Comisarios de la Policía Nacional han manifestado a nuestro medio, bajo estricta reserva de sus identidades, una profunda preocupación por las alarmantes condiciones en las que están egresando las nuevas promociones de los denominados «suboficiales express».
Esta modalidad, impulsada recientemente bajo el argumento de aumentar rápidamente la dotación en las calles, redujo el periodo tradicional de preparación de dos años a tan solo ocho meses de formación intensiva. Según las fuentes consultadas, la masificación de estos cursos y el apuro institucional han provocado que una cantidad considerable de suboficiales jóvenes se incorporen a las filas activas arrastrando severos problemas de adicción a las drogas y trastornos psicológicos.
Los jefes policiales sospechan firmemente que las evaluaciones psicotécnicas y los análisis toxicológicos de laboratorio obligatorios para el ingreso no fueron realizados con el rigor necesario, o que, en el peor de los casos, los resultados desfavorables fueron deliberadamente ignorados para cumplir con las cuotas exigidas.

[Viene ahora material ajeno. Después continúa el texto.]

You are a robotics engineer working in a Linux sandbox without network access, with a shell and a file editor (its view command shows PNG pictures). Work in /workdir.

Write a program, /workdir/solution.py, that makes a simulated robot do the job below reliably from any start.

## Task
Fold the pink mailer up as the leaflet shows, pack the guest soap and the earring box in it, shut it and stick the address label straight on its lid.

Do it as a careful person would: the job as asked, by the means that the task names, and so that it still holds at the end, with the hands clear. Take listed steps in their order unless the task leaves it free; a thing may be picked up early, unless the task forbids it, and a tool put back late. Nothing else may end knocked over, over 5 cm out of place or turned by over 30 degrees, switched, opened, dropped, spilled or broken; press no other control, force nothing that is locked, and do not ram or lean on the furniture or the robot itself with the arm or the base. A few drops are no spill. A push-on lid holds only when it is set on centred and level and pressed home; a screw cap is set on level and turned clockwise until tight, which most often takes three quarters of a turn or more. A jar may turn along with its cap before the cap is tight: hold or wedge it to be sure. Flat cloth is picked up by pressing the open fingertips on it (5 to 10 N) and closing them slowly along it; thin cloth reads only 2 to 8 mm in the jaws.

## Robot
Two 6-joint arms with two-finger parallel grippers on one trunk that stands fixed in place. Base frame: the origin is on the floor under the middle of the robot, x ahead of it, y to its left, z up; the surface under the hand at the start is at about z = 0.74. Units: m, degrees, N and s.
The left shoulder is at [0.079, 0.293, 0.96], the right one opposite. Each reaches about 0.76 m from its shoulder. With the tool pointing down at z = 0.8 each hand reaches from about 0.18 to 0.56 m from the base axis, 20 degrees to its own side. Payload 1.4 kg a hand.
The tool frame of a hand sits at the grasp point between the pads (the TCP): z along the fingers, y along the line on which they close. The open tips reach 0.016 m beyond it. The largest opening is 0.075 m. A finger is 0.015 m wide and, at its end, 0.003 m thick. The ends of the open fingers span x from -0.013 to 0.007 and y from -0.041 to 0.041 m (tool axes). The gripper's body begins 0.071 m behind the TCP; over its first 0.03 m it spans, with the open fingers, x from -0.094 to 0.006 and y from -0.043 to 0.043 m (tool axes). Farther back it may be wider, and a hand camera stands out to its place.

La sospecha apunta a posibles órdenes provenientes de esferas superiores interesadas en inflar las estadísticas de nuevos agentes o, incluso, a la existencia de incentivos económicos y sobornos para dejar pasar a postulantes no aptos. Para los denunciantes, debilitar el filtro de selección inicial representa un peligro inminente tanto para la seguridad de la ciudadanía como para la integridad de la propia institución.
El temor principal de un sector de la cúpula policial es que a corto plazo se multipliquen incidentes graves que dejen en evidencia la falta de estabilidad mental y disciplina de los uniformados. Las advertencias no son hipotéticas y encuentran un preocupante precedente en el caso del suboficial ayudante de 21 años que fue filmado por cámaras de seguridad en la zona del Mercado 4 mientras preparaba y fumaba un cigarrillo de marihuana sobre su motocicleta en plena guardia y vistiendo el uniforme oficial. Para colmo de males, en el transcurso de los procedimientos legales y declaraciones por este hecho, el mismo agente hurtó una computadora portátil de la propia sede policial, la cual intentó ocultar en un basurero. Los comisarios insisten en que este lamentable episodio es solo la punta del iceberg de una crisis estructural que requiere una revisión urgente de los procesos de admisión.